Karya lain yang juga akan dilelang antara lain “Two Studies for Self Portrait” karya Bacon dengan estimasi £8–12 juta; “Portrait de Paul Hugot” karya Gustave Caillebotte senilai £3,5–4,5 juta; serta “Woman in a Grey Sweater” karya Freud yang diperkirakan mencapai £3–4 juta.

Menurut Sotheby’s, meskipun beberapa karya pernah dipinjamkan ke museum di seluruh dunia, banyak di antaranya belum pernah muncul di pasar terbuka selama puluhan tahun—bahkan ada yang belum pernah sama sekali.

Joe Lewis sebelumnya merupakan pemegang saham mayoritas Tottenham Hotspur hingga 2022, sebelum menyerahkan kepemilikannya kepada Lewis Family Trust.
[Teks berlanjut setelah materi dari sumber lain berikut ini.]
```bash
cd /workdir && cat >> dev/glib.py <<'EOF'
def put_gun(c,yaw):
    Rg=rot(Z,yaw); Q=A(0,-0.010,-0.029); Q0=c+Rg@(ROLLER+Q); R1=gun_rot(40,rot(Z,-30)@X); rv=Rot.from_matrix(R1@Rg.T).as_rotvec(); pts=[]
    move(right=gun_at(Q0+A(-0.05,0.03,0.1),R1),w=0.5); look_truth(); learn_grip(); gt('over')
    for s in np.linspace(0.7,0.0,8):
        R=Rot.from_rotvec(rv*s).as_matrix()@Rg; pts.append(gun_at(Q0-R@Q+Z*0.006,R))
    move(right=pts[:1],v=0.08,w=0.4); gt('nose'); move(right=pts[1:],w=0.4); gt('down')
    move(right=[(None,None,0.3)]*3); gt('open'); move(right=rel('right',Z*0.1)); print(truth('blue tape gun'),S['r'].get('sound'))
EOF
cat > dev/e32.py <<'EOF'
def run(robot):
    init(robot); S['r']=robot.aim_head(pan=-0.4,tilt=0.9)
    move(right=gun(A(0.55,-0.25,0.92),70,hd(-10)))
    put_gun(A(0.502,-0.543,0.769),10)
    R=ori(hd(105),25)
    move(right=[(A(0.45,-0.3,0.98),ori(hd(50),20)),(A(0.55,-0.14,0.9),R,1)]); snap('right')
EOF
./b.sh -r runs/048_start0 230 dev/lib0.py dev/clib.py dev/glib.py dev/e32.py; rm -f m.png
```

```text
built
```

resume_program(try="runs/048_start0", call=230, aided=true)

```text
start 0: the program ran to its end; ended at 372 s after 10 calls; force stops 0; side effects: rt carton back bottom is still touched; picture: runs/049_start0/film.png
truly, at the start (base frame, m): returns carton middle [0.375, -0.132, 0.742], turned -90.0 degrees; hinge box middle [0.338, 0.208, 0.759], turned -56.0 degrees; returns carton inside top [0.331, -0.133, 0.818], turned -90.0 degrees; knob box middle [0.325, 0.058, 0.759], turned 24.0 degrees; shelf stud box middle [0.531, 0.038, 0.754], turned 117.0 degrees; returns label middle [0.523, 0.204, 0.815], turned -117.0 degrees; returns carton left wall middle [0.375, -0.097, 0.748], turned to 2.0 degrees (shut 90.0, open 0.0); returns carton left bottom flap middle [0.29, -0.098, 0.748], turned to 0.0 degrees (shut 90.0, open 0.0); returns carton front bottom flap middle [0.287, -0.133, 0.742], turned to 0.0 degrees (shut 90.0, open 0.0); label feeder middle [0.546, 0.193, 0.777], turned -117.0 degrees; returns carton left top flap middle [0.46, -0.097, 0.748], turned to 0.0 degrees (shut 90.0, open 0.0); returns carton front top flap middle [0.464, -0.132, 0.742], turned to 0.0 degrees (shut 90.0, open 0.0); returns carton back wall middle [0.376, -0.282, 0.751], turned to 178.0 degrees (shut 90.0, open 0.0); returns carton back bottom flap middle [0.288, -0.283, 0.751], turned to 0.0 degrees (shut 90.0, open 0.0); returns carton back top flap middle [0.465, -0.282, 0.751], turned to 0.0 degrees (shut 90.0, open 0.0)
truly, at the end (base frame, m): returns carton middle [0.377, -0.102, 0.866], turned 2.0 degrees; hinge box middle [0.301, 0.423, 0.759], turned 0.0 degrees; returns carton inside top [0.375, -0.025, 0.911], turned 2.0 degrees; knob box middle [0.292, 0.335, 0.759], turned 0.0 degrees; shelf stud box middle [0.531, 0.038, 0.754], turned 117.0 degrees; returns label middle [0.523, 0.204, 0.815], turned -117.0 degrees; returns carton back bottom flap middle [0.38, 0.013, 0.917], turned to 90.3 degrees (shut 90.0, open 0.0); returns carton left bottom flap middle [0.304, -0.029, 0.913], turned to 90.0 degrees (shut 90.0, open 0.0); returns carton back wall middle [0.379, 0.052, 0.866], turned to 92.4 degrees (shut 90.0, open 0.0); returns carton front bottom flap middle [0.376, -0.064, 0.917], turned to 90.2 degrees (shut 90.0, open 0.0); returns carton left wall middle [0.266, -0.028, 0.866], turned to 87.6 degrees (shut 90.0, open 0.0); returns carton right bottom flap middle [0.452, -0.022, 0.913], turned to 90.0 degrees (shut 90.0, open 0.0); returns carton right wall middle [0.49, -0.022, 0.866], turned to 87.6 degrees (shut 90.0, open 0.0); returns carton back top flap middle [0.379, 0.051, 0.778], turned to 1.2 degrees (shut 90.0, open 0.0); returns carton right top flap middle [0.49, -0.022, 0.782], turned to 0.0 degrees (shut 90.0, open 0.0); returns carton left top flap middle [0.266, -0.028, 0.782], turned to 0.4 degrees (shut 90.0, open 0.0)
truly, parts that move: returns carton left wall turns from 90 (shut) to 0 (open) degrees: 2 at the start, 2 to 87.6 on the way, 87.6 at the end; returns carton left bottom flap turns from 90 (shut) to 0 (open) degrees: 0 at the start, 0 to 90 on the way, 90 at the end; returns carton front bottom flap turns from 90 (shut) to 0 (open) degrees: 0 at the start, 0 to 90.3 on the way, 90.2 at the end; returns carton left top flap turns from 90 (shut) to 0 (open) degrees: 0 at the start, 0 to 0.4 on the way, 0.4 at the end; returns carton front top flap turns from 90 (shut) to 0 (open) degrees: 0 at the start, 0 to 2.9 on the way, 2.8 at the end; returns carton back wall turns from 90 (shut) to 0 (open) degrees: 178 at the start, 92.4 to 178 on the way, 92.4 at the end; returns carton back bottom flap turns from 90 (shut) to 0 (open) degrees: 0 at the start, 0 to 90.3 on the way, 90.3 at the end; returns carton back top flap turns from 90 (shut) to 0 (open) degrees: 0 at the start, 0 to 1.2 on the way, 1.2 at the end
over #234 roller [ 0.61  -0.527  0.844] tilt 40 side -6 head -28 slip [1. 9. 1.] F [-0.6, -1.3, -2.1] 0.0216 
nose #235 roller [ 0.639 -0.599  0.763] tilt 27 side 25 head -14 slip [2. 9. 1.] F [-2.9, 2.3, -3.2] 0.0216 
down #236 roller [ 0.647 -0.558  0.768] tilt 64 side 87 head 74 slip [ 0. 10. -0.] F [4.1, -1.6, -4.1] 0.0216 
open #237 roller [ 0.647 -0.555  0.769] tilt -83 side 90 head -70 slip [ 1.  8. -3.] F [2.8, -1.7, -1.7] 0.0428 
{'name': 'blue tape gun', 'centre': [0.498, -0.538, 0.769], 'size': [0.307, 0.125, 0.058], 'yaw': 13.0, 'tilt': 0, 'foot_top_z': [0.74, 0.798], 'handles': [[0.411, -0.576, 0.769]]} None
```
Ia juga pendiri Tavistock Group, di mana Vivienne Lewis menjabat sebagai senior managing director.

Juru bicara koleksi Lewis menyatakan bahwa mereka berharap penjualan ini dapat menginspirasi generasi kolektor baru melalui karya-karya yang selama ini menjadi sumber kebahagiaan dan ketertarikan pribadi mereka.

Namun demikian, penjualan ini bukan berarti mereka berhenti mengoleksi seni. “Ini hanyalah salah satu tahap penting. Perjalanan kami sebagai kolektor masih jauh dari selesai—kami tetap berkomitmen pada pelukis avant-garde masa kini,” ujarnya.

Ketua Sotheby’s Eropa, Oliver Barker, mengatakan bahwa Lewis tumbuh di tengah dinamika kreatif London pascaperang—kota yang melahirkan seniman seperti Bacon dan Freud—yang kemudian memicu ketertarikannya pada seni.

“Ketertarikan awal itu berkembang menjadi kecintaan pada figurasi, lalu menjadi salah satu koleksi seni modern pribadi paling penting di dunia, dengan karya-karya yang dipamerkan di museum global,” ujarnya.

Ia menambahkan, menghadirkan koleksi ini di London—tempat semuanya bermula—menjadi momen yang sangat istimewa.

Sementara itu, pakar pasar seni dari Universitas Yale, Magnus Resch, menilai penjualan ini menunjukkan ketergantungan pasar seni pada koleksi milik satu pemilik.

“Penjualan seperti ini menciptakan antusiasme dan harga tinggi, tetapi juga menutupi pasar yang sebenarnya lebih tipis, terutama di luar segmen kelas atas,” katanya.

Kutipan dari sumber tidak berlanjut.